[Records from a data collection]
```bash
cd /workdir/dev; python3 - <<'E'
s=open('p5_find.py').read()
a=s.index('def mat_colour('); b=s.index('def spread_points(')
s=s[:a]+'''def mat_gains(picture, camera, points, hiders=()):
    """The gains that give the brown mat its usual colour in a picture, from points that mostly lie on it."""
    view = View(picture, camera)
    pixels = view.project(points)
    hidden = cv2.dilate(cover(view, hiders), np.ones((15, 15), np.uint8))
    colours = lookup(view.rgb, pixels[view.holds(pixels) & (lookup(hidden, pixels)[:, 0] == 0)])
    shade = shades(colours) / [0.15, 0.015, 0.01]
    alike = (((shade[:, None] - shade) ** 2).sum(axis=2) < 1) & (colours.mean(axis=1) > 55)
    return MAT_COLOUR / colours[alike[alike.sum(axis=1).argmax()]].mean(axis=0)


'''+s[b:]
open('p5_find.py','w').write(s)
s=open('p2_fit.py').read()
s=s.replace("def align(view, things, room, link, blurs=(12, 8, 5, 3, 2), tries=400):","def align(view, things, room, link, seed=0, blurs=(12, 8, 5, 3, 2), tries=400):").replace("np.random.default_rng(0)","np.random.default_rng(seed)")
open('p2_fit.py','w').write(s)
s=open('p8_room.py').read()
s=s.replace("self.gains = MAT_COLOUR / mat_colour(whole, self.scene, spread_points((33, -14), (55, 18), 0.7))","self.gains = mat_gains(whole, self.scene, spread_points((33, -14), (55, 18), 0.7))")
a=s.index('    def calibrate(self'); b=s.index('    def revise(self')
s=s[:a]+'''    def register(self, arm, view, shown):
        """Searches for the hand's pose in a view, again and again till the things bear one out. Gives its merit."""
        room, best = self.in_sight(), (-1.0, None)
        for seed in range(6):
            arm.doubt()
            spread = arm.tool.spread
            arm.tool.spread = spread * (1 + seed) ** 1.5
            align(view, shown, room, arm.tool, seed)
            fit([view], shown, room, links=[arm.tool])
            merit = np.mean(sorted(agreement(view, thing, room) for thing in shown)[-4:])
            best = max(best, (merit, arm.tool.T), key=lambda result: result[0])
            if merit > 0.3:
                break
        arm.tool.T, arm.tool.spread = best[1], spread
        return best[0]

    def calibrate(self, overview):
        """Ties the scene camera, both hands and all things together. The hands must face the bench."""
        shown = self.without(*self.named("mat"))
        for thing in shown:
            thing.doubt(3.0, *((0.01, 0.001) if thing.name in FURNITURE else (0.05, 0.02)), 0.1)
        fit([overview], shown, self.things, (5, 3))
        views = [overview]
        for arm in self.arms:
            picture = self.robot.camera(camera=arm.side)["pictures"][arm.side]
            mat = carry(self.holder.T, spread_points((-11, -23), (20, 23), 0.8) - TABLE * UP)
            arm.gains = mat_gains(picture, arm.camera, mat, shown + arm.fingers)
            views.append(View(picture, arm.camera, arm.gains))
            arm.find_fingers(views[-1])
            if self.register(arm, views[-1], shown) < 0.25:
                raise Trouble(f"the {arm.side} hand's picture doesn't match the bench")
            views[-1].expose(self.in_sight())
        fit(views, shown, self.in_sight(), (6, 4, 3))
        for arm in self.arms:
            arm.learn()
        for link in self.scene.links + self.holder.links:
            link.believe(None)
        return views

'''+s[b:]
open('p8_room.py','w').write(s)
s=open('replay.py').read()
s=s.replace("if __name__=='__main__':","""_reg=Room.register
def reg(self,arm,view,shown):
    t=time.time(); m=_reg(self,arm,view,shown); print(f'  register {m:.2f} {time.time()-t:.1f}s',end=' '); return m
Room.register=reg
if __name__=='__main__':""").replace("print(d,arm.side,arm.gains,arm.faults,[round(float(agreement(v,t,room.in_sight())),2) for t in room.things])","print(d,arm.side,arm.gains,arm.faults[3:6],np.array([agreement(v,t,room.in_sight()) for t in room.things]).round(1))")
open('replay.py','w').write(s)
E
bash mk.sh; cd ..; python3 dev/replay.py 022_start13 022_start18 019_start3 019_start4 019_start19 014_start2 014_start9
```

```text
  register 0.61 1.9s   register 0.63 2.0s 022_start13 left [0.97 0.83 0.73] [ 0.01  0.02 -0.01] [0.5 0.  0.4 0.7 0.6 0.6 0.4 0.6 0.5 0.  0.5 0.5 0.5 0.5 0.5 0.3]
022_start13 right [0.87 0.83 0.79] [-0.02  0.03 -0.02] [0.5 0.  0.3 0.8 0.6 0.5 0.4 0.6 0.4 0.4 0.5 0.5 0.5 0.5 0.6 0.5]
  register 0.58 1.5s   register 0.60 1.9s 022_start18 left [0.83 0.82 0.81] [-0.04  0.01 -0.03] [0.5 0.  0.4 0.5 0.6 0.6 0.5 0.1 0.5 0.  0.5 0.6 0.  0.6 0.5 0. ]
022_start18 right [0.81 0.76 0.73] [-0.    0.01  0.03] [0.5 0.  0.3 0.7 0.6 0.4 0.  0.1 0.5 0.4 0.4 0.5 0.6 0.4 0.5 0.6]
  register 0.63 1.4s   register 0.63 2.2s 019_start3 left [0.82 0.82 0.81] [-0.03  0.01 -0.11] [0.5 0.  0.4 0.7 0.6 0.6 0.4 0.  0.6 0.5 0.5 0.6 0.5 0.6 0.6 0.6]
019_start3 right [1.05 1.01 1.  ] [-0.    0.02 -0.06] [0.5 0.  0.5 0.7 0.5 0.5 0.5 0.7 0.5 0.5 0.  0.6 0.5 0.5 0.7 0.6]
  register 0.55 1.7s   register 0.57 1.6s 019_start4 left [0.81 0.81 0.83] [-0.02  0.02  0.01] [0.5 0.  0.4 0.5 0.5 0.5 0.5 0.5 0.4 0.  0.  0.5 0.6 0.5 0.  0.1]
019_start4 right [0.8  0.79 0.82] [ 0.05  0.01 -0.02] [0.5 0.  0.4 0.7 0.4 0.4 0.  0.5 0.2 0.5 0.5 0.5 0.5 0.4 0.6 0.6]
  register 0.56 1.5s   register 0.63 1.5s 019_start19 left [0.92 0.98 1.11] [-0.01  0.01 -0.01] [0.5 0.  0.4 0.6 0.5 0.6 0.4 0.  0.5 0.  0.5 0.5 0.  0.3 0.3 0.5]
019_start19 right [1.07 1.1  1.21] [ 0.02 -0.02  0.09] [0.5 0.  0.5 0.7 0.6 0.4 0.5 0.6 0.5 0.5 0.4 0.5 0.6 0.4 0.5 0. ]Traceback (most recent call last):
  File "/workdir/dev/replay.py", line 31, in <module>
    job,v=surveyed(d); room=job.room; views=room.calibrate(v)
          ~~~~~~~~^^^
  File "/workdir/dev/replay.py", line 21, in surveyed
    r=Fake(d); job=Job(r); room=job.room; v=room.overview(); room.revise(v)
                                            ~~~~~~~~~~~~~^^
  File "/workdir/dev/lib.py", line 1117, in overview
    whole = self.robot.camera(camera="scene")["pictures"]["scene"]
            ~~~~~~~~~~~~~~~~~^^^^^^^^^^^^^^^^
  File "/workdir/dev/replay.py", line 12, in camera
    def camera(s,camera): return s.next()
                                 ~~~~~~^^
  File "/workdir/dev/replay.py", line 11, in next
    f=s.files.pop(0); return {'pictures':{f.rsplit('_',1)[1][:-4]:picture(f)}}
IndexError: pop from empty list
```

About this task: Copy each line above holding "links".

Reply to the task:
            fit([view], shown, room, links=[arm.tool])
        for link in self.scene.links + self.holder.links:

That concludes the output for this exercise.